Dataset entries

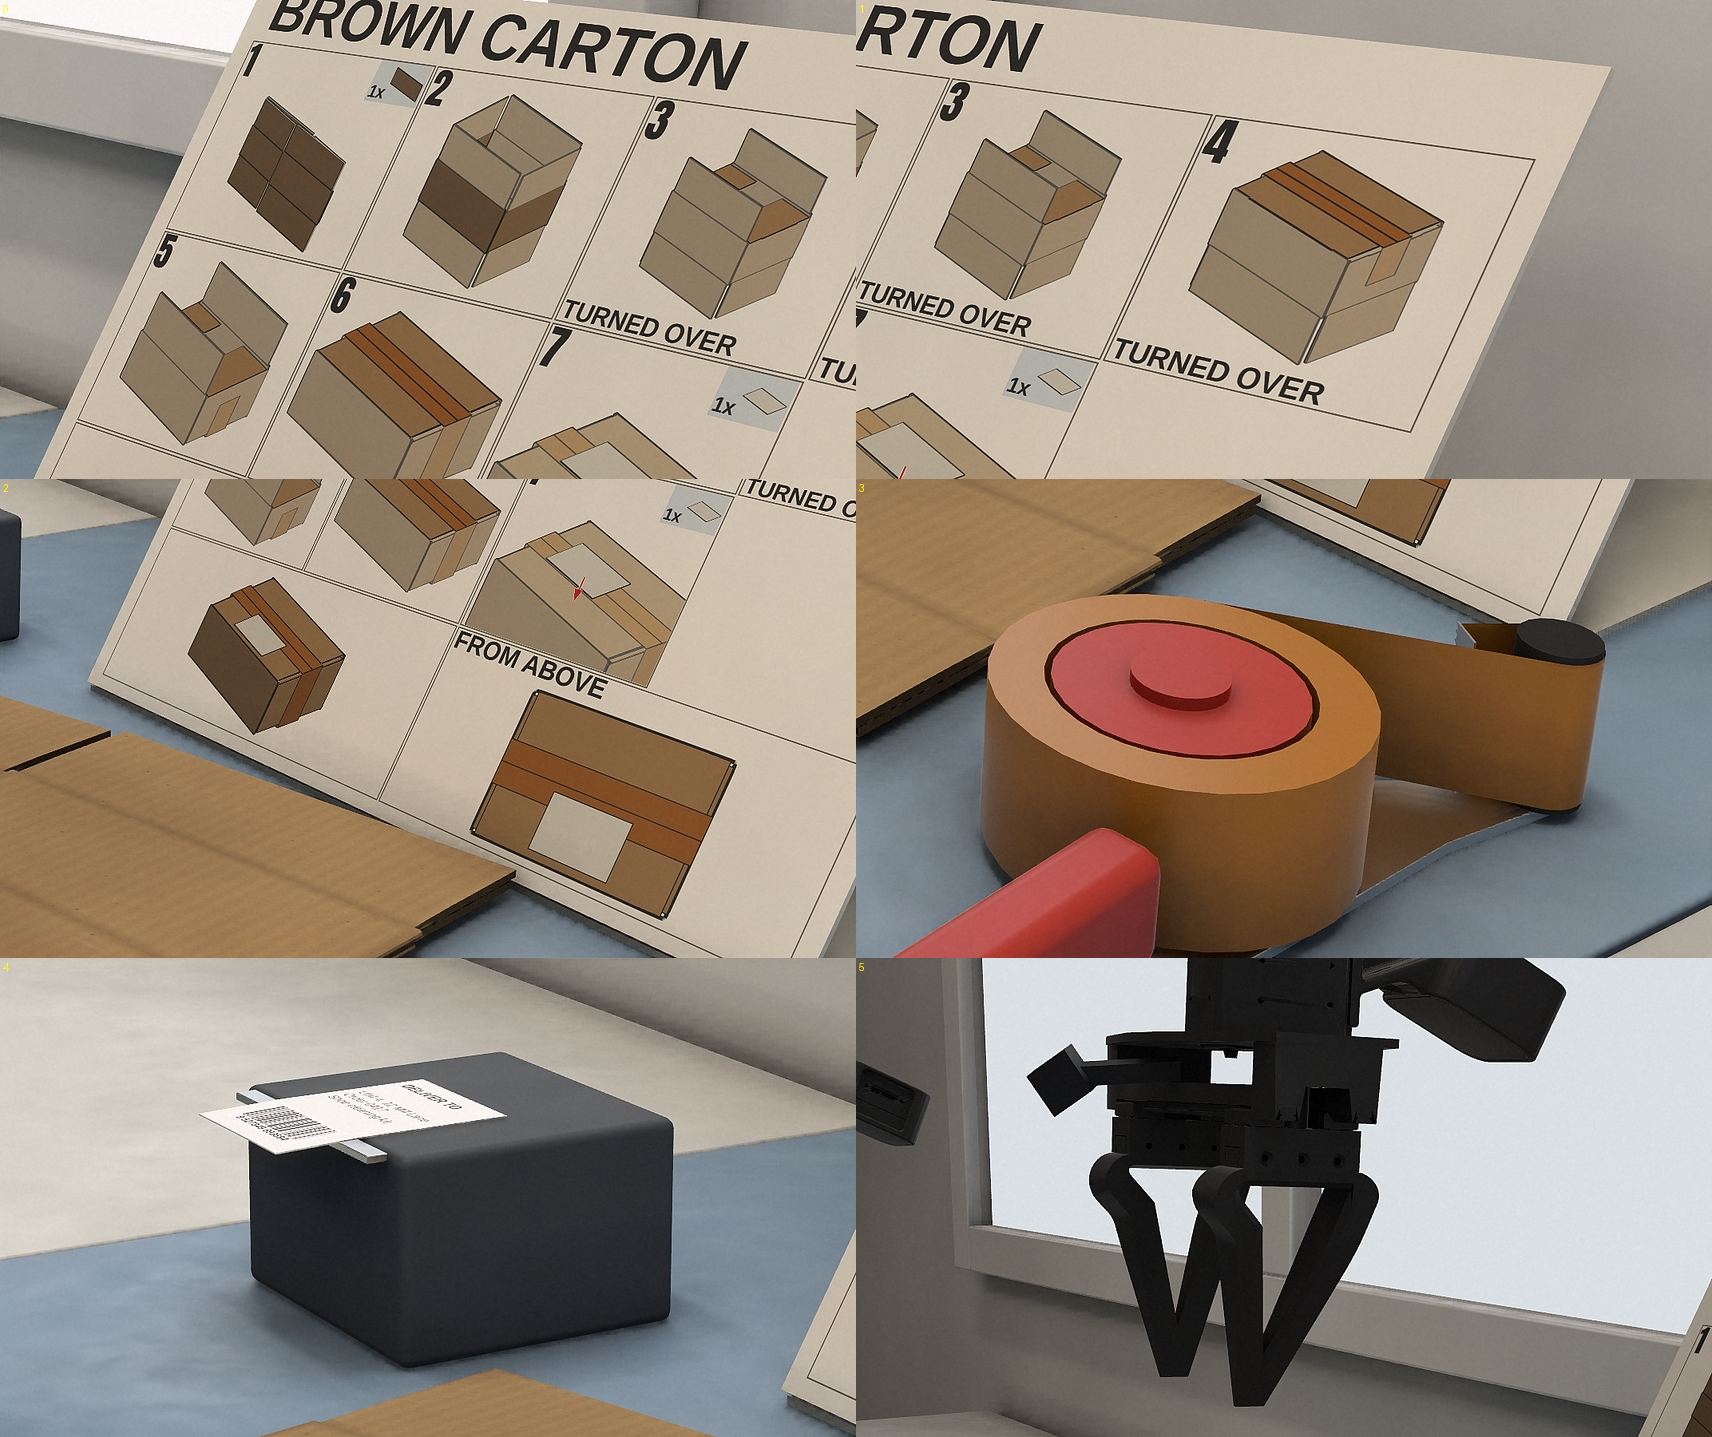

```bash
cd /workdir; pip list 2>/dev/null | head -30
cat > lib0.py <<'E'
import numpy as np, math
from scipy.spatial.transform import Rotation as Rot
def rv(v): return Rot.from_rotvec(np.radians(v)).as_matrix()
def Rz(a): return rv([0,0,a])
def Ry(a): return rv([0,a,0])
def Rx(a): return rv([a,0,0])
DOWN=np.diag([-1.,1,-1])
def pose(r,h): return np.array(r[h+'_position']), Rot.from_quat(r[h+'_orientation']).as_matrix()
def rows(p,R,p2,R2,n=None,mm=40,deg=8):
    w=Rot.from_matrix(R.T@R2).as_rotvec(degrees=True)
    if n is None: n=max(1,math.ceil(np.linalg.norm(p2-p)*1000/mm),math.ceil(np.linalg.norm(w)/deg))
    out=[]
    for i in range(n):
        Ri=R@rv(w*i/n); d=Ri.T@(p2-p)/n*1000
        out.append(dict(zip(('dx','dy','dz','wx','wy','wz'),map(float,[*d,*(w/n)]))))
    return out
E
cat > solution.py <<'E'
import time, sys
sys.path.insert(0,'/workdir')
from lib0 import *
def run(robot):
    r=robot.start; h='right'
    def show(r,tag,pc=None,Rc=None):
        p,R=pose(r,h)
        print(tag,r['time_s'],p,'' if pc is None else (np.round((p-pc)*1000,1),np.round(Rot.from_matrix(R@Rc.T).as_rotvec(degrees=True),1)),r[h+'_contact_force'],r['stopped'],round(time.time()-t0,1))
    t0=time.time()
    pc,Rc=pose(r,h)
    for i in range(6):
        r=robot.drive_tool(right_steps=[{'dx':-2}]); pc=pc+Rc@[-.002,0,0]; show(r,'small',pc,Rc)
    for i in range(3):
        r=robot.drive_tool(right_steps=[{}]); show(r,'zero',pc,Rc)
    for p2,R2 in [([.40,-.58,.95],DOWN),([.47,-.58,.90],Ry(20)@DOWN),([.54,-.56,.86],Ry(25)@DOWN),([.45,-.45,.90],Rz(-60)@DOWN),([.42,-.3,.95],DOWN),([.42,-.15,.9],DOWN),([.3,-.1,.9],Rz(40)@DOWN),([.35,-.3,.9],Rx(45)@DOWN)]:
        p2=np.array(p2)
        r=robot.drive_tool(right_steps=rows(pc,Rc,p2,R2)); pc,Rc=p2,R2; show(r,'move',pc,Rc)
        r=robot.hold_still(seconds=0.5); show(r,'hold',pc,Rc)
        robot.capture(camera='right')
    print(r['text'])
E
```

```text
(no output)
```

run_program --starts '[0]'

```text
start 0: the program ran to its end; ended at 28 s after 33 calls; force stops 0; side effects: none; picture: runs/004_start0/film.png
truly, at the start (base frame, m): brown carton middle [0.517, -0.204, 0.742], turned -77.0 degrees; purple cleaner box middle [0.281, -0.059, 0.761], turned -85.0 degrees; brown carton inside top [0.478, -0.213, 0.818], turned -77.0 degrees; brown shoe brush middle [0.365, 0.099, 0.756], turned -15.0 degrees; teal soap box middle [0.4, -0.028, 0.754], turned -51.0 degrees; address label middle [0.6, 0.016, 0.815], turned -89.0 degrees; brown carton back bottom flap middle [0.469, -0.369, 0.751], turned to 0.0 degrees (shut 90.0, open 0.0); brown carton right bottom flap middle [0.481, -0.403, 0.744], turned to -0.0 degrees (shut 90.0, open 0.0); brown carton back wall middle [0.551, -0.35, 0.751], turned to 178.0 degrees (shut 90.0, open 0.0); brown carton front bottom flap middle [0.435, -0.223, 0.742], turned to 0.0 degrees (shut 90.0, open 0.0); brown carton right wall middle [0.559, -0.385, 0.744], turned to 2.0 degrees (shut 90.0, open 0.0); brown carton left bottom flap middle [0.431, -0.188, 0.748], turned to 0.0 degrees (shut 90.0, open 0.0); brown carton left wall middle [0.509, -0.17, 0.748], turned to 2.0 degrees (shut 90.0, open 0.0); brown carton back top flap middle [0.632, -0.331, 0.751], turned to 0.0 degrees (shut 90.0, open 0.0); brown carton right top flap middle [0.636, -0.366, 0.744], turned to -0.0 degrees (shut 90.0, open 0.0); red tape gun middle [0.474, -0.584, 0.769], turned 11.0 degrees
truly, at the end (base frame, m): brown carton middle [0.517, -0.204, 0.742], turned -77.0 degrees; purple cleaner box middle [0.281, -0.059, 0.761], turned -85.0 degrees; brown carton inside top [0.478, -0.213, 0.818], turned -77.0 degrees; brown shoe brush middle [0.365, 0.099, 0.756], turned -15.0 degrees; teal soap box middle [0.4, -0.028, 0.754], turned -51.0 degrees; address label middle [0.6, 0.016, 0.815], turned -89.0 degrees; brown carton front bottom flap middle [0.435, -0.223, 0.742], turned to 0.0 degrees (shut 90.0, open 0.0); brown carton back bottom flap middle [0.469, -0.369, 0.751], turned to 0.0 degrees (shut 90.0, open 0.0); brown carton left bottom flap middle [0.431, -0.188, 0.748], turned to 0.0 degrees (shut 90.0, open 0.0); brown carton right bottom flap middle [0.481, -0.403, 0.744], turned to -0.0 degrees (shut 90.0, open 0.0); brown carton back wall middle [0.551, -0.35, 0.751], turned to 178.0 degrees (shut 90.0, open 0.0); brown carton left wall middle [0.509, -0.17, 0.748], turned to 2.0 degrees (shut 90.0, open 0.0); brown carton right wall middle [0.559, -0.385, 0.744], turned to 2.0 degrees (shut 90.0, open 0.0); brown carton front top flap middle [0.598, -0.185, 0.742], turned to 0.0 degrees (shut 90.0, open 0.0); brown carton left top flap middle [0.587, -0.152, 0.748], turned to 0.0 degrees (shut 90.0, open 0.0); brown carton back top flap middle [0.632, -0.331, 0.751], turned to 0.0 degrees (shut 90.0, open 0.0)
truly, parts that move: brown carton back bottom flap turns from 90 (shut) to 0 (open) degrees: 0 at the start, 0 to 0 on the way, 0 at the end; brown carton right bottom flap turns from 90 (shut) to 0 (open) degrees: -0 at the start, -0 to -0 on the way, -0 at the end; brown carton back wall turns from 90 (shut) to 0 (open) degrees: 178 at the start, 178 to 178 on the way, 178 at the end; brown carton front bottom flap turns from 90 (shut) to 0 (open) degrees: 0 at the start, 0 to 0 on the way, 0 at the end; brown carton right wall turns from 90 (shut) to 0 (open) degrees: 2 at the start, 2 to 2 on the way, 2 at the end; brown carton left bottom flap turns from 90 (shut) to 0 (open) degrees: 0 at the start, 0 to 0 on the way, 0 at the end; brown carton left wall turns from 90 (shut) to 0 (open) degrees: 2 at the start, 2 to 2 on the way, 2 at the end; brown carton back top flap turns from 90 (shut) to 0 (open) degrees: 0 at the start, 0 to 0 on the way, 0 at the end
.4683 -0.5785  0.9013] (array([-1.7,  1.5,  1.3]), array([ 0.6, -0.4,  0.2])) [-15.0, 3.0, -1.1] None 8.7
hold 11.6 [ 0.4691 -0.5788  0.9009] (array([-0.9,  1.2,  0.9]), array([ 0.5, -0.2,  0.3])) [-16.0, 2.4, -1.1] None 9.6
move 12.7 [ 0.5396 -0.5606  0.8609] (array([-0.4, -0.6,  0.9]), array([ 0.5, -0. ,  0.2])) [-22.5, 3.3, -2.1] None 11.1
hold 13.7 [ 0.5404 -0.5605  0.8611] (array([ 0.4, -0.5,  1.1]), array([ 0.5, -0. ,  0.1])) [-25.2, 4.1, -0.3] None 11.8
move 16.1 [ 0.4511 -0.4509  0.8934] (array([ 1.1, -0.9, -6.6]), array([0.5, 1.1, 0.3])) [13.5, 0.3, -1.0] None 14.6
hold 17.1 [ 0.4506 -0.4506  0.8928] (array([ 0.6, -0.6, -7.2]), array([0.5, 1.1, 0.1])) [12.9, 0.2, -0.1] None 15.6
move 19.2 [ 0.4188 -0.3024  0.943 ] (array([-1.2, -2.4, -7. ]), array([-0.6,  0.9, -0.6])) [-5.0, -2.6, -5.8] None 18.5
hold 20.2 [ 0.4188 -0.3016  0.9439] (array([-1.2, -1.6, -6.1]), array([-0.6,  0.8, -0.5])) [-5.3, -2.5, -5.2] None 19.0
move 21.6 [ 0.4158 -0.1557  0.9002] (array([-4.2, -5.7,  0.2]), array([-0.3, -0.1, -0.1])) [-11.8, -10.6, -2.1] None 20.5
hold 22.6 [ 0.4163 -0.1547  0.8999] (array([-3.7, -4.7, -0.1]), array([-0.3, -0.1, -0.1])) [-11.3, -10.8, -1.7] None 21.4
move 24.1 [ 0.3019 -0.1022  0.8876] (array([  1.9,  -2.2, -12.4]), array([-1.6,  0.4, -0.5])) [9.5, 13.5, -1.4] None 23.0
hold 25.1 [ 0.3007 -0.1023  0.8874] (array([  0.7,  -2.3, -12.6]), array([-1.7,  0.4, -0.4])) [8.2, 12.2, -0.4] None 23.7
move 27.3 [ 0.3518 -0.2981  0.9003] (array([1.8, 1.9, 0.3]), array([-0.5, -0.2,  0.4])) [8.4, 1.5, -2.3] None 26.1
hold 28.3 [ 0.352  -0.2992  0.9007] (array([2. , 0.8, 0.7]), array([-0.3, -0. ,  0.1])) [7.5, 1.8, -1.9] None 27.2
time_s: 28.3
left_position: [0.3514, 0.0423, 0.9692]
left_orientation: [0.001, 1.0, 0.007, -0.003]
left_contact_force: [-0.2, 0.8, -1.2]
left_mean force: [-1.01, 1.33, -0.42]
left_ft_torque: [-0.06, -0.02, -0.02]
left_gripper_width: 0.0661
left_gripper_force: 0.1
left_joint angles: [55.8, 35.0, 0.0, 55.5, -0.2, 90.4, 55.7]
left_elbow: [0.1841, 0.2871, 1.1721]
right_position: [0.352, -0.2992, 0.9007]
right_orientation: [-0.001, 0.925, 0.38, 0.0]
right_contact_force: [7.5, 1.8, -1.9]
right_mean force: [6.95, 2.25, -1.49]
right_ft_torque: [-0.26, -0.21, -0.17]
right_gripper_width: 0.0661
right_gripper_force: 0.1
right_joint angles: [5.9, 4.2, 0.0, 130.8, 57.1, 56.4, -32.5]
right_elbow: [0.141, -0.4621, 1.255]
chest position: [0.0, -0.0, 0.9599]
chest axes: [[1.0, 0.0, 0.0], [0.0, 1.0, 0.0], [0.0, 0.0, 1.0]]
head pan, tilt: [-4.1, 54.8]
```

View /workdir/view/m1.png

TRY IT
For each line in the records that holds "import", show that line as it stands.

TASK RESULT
import numpy as np, math
from scipy.spatial.transform import Rotation as Rot
import time, sys
from lib0 import *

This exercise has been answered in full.